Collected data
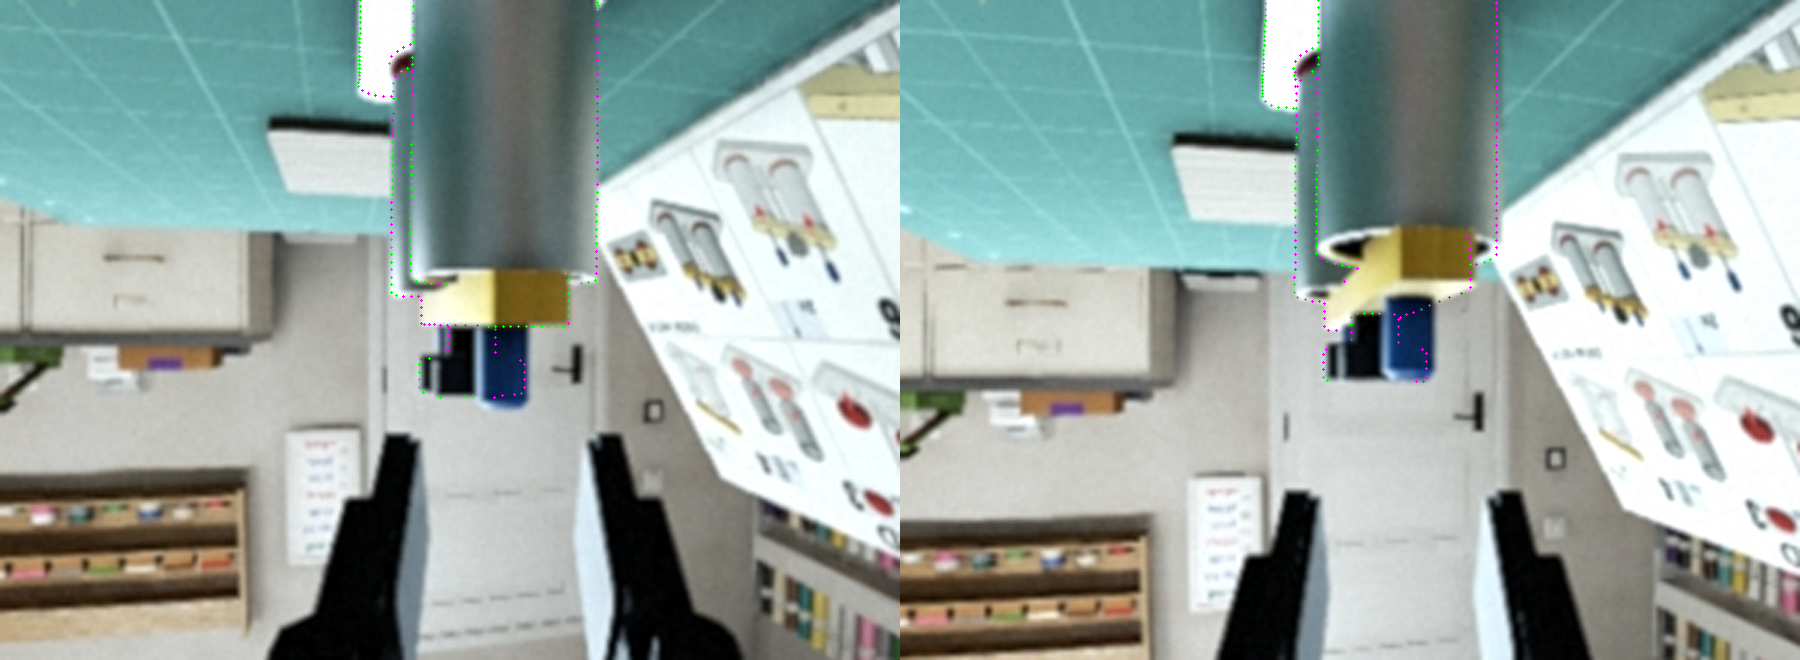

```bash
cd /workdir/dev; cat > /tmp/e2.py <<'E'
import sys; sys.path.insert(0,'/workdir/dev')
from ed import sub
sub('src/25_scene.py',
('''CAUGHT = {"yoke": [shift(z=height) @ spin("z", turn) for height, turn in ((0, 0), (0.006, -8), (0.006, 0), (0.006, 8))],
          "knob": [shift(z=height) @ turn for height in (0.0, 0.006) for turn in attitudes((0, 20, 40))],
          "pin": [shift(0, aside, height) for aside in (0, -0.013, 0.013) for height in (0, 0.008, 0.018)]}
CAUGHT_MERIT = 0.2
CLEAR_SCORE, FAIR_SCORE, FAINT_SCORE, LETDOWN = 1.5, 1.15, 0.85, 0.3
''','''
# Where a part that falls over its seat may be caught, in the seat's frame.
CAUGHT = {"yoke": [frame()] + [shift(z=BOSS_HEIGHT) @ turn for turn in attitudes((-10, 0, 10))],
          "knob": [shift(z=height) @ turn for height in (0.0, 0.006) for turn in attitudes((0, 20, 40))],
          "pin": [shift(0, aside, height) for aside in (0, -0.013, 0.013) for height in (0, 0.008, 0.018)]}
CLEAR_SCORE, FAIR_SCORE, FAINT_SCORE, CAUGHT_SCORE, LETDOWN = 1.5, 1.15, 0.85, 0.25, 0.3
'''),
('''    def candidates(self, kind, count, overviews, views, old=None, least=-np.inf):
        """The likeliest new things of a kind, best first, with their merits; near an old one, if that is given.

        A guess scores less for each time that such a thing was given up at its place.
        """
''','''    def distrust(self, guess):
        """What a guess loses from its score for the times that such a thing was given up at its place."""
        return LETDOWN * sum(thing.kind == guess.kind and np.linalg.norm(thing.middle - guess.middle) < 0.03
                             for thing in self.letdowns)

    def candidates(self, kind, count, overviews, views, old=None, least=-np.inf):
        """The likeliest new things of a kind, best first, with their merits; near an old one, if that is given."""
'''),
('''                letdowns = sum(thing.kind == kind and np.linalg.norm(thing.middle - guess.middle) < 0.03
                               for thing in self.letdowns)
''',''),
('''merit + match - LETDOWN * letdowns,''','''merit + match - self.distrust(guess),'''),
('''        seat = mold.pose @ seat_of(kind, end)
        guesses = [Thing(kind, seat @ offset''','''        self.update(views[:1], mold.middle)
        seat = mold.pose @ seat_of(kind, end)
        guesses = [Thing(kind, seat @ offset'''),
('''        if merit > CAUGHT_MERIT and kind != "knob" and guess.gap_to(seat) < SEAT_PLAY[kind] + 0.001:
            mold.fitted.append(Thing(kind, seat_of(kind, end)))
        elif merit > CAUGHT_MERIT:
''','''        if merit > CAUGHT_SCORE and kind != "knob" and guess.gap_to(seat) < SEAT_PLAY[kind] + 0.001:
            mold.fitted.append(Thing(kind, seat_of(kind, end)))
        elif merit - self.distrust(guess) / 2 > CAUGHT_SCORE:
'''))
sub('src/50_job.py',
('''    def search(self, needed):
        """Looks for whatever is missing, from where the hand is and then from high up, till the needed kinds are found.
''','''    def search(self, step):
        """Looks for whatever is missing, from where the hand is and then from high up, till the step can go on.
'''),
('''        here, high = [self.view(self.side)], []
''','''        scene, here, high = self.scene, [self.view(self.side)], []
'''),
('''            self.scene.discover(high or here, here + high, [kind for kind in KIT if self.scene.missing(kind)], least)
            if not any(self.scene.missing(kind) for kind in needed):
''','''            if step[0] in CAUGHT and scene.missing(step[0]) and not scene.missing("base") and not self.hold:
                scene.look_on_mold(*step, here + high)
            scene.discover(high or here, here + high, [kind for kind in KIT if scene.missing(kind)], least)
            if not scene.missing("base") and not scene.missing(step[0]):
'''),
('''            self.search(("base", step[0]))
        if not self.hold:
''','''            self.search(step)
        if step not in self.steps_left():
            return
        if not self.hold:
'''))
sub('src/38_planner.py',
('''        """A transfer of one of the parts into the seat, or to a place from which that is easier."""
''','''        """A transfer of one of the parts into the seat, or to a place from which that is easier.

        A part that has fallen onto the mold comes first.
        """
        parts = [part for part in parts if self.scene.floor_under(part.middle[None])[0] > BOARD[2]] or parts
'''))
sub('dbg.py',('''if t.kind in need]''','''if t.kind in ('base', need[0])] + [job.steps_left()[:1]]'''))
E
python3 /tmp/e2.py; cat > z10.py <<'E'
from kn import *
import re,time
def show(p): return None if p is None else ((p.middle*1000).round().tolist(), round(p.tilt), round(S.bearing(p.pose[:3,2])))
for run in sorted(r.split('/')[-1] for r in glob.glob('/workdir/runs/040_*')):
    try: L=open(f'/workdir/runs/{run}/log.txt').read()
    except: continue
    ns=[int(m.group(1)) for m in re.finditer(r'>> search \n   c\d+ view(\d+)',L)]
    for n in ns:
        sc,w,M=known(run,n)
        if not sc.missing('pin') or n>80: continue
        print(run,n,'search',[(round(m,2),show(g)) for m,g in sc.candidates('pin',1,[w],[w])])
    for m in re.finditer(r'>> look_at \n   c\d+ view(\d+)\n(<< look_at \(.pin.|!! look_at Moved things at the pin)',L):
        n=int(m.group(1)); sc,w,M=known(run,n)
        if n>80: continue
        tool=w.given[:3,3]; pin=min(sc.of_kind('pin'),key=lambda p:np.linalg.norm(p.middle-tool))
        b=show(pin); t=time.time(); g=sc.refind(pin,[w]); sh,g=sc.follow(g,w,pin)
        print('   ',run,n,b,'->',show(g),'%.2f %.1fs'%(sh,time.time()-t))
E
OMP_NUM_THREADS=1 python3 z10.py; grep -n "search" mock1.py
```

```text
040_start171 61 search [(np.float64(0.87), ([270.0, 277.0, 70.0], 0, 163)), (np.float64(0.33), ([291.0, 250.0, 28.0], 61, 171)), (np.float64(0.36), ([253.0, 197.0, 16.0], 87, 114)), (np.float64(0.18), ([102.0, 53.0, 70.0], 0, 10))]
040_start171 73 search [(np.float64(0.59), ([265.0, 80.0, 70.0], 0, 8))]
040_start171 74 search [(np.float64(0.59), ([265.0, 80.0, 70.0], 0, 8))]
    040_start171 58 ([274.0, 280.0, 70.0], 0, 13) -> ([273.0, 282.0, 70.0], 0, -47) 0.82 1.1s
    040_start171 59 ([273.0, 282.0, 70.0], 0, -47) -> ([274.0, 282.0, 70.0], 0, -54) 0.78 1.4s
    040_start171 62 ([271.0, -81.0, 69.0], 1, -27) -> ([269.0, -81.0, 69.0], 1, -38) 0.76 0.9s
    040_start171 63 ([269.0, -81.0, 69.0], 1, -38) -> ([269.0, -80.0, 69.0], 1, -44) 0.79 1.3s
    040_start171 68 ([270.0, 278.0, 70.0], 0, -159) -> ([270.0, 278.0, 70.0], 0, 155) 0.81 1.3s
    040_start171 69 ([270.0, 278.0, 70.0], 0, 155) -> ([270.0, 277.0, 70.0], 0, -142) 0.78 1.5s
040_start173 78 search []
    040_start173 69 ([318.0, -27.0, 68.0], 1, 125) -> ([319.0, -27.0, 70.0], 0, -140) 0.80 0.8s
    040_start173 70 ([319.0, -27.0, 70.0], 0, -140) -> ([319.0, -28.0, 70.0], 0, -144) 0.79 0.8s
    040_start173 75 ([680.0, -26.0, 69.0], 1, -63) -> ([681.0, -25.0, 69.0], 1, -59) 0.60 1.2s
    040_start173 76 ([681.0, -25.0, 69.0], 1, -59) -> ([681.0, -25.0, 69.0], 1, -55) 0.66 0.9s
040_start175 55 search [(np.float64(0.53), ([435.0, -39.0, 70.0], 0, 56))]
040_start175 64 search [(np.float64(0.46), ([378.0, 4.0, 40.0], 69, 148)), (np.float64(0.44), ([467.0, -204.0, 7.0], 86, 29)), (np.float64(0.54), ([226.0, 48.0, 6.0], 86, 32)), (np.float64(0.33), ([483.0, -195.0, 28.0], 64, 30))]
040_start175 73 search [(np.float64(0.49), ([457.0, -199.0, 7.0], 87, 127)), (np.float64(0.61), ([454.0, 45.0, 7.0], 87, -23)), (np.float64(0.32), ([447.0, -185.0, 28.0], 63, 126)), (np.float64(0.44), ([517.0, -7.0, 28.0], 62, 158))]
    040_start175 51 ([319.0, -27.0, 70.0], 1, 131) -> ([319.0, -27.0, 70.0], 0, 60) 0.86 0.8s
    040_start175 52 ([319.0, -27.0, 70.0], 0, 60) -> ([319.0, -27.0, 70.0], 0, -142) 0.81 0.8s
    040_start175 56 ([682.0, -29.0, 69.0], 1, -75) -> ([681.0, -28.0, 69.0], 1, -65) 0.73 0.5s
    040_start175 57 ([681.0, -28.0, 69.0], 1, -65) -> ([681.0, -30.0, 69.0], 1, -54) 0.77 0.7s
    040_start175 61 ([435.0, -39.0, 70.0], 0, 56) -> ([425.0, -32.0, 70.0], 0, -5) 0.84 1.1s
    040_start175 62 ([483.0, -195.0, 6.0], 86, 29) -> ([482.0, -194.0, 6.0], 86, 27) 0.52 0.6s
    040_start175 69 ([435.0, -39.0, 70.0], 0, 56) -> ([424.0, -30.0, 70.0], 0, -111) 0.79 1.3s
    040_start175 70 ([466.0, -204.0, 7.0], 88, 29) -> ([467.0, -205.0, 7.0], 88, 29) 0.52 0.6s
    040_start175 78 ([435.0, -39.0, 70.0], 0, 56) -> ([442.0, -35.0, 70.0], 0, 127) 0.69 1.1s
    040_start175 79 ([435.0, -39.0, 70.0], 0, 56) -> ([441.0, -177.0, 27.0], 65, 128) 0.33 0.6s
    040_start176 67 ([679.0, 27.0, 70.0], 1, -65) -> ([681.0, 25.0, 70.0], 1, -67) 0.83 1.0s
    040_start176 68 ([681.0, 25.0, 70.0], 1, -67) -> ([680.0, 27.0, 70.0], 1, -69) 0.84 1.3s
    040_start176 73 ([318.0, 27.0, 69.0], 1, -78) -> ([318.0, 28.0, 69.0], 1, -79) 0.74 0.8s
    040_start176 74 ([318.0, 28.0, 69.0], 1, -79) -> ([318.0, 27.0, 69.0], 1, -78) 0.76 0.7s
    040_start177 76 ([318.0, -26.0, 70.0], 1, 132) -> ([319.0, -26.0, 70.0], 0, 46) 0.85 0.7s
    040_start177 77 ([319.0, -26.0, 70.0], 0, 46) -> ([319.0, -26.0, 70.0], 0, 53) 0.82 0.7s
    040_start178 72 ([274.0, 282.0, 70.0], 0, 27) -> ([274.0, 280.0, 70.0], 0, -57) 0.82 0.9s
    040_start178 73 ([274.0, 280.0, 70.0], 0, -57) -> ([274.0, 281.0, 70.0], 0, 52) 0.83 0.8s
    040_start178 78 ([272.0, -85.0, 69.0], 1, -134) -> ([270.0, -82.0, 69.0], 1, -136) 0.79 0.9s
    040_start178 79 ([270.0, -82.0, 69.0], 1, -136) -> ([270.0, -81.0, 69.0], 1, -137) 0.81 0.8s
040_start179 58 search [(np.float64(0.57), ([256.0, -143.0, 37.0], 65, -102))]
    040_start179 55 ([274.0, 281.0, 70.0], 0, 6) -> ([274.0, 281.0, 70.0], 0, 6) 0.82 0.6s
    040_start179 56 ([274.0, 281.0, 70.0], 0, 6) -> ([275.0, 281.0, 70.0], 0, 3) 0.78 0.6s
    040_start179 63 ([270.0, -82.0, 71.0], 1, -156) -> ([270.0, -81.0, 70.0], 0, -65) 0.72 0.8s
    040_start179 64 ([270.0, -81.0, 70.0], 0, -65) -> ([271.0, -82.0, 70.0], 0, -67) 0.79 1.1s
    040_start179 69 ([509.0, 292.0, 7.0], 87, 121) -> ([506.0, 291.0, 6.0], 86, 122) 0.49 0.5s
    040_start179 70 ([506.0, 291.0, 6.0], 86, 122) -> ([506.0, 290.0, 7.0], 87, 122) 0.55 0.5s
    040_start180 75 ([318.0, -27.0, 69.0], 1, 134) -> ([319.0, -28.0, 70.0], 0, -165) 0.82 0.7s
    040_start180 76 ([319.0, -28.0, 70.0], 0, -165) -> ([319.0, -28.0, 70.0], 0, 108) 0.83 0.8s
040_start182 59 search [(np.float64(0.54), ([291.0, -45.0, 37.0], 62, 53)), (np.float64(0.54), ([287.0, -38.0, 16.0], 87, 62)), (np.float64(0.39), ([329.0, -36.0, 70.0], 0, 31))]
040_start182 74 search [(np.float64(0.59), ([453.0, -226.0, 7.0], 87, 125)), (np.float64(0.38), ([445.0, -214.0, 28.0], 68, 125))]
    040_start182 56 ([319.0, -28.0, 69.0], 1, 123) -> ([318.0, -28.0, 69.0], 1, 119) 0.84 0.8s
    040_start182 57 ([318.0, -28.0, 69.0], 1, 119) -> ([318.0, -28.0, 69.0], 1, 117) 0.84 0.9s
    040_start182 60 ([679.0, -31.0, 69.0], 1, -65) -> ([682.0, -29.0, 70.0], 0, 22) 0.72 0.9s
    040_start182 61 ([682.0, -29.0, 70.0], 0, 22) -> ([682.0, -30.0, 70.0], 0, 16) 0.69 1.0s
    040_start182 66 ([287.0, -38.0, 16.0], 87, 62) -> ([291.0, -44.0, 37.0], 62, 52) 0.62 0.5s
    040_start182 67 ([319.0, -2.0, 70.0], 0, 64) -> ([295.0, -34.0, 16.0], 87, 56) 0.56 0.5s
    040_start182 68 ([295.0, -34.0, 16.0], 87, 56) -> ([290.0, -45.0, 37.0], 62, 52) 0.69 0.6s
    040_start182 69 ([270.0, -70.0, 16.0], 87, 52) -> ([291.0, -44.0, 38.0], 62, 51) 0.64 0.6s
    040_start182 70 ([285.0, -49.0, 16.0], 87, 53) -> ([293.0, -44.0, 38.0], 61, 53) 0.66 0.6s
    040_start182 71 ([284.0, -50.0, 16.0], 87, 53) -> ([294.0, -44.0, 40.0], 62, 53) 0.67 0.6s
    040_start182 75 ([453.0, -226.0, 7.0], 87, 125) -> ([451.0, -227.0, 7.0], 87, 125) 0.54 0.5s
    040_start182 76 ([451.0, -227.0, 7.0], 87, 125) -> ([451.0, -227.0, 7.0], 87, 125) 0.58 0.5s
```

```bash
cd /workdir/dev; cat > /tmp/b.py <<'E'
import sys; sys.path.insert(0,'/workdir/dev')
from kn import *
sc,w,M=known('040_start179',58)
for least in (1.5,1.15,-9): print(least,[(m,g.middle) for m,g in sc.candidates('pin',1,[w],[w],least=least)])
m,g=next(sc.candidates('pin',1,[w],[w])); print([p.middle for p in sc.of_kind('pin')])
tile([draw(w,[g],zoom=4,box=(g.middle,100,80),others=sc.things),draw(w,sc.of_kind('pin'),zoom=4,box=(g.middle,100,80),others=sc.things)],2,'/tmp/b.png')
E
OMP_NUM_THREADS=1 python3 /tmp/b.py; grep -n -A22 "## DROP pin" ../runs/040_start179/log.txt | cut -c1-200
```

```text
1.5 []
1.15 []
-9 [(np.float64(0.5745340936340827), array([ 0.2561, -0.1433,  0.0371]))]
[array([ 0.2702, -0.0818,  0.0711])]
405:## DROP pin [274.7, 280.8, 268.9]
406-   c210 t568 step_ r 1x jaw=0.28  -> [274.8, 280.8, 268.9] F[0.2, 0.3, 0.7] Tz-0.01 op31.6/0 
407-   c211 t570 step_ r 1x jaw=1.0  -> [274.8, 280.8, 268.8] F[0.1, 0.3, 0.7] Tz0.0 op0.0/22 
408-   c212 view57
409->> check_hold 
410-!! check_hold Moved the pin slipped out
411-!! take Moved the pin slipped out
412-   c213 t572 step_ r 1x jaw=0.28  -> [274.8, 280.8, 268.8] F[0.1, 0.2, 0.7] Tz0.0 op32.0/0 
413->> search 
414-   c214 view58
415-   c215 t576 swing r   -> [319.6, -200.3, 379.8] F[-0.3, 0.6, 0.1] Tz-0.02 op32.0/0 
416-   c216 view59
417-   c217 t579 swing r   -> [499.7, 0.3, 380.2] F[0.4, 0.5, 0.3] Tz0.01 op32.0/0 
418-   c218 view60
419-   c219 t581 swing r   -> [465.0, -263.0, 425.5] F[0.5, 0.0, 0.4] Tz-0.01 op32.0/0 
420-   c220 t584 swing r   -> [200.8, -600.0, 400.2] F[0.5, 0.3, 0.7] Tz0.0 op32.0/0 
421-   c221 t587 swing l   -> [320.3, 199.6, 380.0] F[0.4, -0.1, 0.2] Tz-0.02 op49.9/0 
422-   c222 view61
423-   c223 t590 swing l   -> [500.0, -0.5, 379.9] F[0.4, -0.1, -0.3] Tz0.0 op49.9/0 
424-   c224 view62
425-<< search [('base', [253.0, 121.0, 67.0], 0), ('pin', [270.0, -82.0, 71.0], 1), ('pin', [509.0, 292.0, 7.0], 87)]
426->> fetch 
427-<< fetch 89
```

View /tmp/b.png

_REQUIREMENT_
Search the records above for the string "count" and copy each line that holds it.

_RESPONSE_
('''    def candidates(self, kind, count, overviews, views, old=None, least=-np.inf):
    def candidates(self, kind, count, overviews, views, old=None, least=-np.inf):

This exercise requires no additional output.